Run-Ons & Comma Splices
📖 Prefer the grown-up version? Read the adult edition →
Here's a sentence you've probably written at some point — or seen come back with a red squiggle under it, wondering what you'd actually done wrong.
I finished my homework it took forever.
Or maybe this one, which feels a bit more "correct" because at least there's some punctuation in it:
The exam was hard, I still think I passed.
Both of those sound absolutely fine in your head. You read them once and you get the idea instantly. So when a teacher writes "run-on" or "comma splice" in the margin, it can feel a bit unfair — you did put something there, in the second one at least. A comma isn't nothing.
Here's the thing, though: nobody's born knowing this. A run-on sentence and a comma splice aren't crimes against the English language, and they're definitely not about you "just not getting" grammar. They're one specific structural problem wearing two different outfits — you've got two complete sentences, and you've joined them either with nothing at all, or with a comma that isn't strong enough to do the job. Once you can see that structure sitting underneath the words, the fix takes about ten seconds. I promise you that's not an exaggeration.
This article builds on ground we've already covered — if "independent clause" is a bit hazy, that's covered properly in [3.1 Independent and Dependent Clauses], and the different ways clauses combine into sentences lives in [2.1 Sentence Types] and [2.2 Combining Sentences]. I won't re-teach those here. What this article owns is the diagnosis of run-ons and comma splices specifically, and the four ways to restructure them. The full comma rulebook and the fine print on semicolons belong to the Punctuation pillar — I'll point you there when we get to the edge of what belongs here.
Before you read on, here's where we're heading. By the end of this article, you'll be able to: - Spot a run-on (two independent clauses fused with no connector) and a comma splice (the same thing, joined by a lonely comma). - Use four reliable structural fixes — split, coordinate, subordinate, or use a semicolon as a structural option. - Choose the fix that best matches what you actually mean, not just the first one that removes the red line. - Spot the "however" trap and know when a comma splice is a deliberate choice rather than an accident.
Beginner (Foundation): What's Actually Going Wrong
Let's start with something solid. An independent clause is a chunk of words that can stand on its own as a complete sentence — it's got a subject and a verb, and it makes a full, finished thought:
- The bell rang.
- I packed my bag.
- She texted me.
Any one of those could sit there with a full stop after it and be perfectly happy. Now watch what happens when you push two of them together without anything holding them apart:
The bell rang I packed my bag.
Read that aloud.
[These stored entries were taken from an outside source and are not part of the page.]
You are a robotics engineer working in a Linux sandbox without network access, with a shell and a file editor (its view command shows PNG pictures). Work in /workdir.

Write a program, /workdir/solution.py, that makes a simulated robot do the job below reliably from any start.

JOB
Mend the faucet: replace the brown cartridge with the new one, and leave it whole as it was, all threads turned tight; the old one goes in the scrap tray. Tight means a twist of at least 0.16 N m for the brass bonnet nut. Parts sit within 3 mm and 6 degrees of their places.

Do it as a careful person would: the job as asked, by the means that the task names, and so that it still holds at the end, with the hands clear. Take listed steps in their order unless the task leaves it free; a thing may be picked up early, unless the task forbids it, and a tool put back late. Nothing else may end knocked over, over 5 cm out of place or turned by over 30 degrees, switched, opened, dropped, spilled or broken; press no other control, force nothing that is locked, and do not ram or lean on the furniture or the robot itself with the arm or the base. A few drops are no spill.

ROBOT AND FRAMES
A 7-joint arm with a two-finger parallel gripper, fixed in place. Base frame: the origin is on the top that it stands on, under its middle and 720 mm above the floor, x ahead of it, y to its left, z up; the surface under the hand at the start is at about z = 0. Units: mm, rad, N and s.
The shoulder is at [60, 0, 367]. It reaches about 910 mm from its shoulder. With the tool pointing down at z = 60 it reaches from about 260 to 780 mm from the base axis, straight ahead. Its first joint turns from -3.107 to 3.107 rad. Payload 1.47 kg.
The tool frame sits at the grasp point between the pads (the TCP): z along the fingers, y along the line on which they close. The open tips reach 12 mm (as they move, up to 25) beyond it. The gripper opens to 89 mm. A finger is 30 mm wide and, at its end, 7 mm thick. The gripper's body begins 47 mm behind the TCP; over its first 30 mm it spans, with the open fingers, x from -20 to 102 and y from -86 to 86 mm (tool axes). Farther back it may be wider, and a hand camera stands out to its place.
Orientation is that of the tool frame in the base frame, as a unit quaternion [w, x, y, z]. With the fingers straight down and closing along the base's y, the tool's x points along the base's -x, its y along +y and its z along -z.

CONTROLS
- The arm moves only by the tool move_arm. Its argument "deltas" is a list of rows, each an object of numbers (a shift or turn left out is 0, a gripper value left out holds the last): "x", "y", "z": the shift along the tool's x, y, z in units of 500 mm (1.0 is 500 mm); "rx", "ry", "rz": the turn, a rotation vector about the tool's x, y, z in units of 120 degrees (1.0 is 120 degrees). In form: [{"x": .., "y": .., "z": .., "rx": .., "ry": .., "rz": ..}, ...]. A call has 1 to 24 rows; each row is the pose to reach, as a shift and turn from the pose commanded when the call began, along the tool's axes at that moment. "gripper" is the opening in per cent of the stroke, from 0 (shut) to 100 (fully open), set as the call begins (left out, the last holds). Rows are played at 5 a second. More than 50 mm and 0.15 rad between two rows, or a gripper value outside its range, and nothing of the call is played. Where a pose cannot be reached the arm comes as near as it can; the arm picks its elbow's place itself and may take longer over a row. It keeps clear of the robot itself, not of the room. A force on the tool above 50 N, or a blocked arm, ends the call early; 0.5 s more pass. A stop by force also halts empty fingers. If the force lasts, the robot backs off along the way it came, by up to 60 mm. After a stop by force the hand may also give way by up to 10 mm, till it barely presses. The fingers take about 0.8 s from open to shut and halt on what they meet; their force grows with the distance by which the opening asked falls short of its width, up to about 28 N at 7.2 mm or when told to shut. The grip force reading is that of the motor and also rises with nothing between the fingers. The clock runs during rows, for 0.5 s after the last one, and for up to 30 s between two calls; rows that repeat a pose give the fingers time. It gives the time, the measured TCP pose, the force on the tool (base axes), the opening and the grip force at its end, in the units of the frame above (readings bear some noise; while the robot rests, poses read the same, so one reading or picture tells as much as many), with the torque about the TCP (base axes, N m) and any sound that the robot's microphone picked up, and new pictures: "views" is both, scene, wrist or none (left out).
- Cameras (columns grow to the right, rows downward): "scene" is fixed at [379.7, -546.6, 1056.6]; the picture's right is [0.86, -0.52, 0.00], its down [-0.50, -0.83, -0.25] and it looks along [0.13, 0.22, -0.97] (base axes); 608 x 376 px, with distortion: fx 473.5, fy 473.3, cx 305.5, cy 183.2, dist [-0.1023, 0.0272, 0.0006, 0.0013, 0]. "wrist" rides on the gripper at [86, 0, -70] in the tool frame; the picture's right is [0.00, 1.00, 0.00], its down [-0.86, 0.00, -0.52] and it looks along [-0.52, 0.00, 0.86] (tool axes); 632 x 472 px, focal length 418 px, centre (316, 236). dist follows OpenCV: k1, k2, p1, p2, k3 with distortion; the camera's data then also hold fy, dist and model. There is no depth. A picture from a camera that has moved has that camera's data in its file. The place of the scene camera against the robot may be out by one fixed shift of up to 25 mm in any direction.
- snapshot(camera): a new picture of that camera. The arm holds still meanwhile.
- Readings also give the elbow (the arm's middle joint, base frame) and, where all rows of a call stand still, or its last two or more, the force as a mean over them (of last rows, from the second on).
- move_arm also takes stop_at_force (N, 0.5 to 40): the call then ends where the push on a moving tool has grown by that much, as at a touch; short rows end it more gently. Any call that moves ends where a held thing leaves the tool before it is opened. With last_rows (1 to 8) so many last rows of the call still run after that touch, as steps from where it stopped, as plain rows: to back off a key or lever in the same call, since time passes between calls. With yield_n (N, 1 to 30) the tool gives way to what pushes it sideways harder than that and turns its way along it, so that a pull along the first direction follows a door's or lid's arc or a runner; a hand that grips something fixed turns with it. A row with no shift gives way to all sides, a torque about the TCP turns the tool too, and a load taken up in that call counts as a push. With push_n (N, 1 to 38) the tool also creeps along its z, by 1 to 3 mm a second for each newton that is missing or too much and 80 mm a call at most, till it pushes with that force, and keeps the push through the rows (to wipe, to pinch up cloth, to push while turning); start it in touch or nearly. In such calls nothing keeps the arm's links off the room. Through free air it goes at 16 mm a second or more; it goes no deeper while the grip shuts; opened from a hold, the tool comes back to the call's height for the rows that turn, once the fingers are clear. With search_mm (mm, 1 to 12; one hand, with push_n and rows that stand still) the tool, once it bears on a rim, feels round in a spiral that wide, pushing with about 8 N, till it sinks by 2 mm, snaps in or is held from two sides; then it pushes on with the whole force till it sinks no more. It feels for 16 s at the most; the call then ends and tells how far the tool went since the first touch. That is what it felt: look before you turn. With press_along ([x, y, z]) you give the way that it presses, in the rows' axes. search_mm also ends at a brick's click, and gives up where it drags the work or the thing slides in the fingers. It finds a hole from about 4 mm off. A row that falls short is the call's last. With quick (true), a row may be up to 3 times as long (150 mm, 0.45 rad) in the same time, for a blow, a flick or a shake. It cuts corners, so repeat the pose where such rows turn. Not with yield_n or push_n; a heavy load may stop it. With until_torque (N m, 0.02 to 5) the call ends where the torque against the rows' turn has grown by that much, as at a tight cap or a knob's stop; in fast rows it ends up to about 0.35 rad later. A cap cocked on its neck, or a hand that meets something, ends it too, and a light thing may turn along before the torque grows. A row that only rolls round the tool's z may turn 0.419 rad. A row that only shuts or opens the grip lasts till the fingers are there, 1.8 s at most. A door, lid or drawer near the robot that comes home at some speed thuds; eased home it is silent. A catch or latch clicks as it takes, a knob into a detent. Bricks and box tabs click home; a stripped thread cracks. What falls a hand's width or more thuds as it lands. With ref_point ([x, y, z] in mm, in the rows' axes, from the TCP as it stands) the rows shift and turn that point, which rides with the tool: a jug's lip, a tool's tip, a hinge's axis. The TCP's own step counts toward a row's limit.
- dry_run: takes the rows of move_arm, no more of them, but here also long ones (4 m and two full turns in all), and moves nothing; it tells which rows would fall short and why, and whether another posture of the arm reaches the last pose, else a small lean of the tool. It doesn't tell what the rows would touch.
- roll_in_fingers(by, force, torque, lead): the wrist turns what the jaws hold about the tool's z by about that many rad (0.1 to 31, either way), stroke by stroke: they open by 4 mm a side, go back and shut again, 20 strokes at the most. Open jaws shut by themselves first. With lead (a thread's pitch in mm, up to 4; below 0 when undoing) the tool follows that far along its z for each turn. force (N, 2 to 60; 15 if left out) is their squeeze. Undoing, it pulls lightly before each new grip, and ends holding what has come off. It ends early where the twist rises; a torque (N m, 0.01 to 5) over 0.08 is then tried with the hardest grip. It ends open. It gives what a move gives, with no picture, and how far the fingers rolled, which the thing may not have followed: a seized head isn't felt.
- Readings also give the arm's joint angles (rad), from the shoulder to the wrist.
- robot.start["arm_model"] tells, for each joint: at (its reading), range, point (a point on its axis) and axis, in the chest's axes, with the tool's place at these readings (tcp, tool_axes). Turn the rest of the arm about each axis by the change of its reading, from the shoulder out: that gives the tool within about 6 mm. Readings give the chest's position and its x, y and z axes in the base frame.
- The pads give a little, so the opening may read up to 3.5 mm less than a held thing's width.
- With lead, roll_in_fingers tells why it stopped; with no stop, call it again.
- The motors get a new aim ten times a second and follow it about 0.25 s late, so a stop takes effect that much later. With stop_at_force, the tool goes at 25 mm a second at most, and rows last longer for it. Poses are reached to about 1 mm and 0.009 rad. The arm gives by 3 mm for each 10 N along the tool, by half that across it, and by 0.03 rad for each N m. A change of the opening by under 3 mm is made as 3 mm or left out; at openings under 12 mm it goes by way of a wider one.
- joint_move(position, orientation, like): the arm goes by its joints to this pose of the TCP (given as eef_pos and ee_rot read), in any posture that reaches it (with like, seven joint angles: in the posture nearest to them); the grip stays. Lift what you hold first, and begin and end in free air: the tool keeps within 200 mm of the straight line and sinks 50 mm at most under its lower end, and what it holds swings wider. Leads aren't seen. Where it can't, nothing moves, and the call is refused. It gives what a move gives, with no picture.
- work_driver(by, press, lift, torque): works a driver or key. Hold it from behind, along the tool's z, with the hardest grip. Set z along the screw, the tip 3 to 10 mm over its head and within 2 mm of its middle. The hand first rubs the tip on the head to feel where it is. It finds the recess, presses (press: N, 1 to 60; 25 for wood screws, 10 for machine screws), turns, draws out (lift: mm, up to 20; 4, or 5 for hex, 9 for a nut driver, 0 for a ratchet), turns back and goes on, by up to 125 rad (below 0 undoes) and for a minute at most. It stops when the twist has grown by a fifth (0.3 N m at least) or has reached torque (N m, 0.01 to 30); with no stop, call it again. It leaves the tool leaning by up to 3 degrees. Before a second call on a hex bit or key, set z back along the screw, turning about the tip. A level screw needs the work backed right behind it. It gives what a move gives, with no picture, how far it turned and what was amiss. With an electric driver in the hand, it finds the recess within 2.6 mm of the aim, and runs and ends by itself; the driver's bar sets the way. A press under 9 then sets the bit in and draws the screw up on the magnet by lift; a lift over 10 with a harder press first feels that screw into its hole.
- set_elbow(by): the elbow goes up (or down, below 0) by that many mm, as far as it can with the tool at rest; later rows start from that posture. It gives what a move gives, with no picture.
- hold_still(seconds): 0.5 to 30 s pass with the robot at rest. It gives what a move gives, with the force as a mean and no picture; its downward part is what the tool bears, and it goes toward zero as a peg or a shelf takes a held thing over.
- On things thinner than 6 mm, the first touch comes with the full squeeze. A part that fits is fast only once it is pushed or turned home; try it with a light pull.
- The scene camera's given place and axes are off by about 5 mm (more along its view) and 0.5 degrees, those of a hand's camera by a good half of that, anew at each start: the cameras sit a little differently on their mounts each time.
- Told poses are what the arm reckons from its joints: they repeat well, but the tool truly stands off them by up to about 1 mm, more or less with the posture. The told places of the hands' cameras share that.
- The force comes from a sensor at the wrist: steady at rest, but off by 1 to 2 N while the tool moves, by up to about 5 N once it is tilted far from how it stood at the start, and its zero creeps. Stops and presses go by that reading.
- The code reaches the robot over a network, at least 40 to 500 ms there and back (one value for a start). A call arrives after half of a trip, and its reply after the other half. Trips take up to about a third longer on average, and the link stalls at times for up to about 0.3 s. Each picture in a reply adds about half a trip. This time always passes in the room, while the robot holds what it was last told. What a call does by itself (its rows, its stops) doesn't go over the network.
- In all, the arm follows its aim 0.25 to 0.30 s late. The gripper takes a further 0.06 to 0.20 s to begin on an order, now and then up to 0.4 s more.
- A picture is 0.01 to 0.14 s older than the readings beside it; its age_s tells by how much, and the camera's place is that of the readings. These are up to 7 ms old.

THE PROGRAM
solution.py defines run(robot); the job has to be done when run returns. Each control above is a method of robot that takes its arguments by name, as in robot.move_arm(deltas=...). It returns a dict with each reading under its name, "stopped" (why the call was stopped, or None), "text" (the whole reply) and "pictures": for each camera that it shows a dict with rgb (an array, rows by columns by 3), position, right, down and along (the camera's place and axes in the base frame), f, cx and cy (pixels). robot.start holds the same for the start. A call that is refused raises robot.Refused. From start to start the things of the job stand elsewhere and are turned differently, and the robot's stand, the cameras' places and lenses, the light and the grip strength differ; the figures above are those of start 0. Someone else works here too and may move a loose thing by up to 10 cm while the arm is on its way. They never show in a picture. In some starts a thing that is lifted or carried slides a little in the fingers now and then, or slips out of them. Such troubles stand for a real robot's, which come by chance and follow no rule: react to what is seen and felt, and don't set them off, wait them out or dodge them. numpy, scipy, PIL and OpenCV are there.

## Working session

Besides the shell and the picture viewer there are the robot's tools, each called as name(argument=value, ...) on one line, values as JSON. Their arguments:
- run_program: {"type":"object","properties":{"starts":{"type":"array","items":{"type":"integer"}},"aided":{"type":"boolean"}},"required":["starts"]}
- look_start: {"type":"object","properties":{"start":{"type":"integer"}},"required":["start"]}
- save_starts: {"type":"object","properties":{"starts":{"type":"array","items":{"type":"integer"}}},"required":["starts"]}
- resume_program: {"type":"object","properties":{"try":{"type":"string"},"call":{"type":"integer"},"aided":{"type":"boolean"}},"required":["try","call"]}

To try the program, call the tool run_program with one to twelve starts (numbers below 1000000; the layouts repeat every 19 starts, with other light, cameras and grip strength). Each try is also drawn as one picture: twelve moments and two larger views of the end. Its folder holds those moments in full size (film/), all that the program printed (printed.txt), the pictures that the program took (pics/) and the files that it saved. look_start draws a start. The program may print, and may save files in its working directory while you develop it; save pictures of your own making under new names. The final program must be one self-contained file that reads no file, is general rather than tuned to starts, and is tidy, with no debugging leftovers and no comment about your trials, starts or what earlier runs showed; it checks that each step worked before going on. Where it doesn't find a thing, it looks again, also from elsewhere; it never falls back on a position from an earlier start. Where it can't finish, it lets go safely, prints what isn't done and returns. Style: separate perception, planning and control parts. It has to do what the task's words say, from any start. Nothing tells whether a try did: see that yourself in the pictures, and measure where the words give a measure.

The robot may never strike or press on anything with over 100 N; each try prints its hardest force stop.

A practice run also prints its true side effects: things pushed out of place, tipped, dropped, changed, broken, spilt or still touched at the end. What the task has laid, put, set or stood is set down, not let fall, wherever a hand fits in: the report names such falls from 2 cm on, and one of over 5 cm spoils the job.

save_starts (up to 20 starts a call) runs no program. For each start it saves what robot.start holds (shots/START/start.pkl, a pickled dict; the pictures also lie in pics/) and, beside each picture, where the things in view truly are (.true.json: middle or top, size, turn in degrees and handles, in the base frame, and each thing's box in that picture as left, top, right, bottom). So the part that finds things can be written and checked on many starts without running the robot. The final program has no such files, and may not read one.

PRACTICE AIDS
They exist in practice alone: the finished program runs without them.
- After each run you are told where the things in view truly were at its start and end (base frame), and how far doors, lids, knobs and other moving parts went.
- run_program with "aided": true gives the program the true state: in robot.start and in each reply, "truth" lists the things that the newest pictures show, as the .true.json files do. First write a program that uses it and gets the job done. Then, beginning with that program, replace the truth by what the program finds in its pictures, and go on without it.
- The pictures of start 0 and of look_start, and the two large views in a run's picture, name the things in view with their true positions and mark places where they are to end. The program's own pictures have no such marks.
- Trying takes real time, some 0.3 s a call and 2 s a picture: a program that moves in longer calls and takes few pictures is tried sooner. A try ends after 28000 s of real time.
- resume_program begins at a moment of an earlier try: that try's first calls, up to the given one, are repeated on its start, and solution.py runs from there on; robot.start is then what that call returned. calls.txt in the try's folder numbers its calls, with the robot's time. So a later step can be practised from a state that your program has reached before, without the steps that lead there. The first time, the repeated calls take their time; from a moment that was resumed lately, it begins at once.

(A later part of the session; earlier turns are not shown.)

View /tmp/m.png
Your voice has to do a little emergency stop somewhere in the middle, because nothing in the sentence tells you where "the bell rang" finishes and "I packed my bag" begins. That's a run-on sentence — sometimes called a fused sentence, which is a good name for it, because that's exactly what's happened. Two complete sentences have been welded together with no seam.
Now try this version:
The bell rang, I packed my bag.
It looks more finished, because there's punctuation sitting in the gap. But read it again — both halves are still complete sentences, and all that's holding them together is a comma. A comma on its own isn't strong enough to bear that weight. That's a comma splice.
Think of it like two train carriages. A run-on has no coupling between them at all — they're just touching. A comma splice has a bit of sticky tape holding them together. Neither one is going to survive being pulled down the track.
So here's the test, and it's the only test you need:
Can each half of the sentence stand alone as its own complete sentence?
- The bell rang. — Yes, complete.
- I packed my bag. — Yes, complete.
- Nothing (or only a comma) joining them?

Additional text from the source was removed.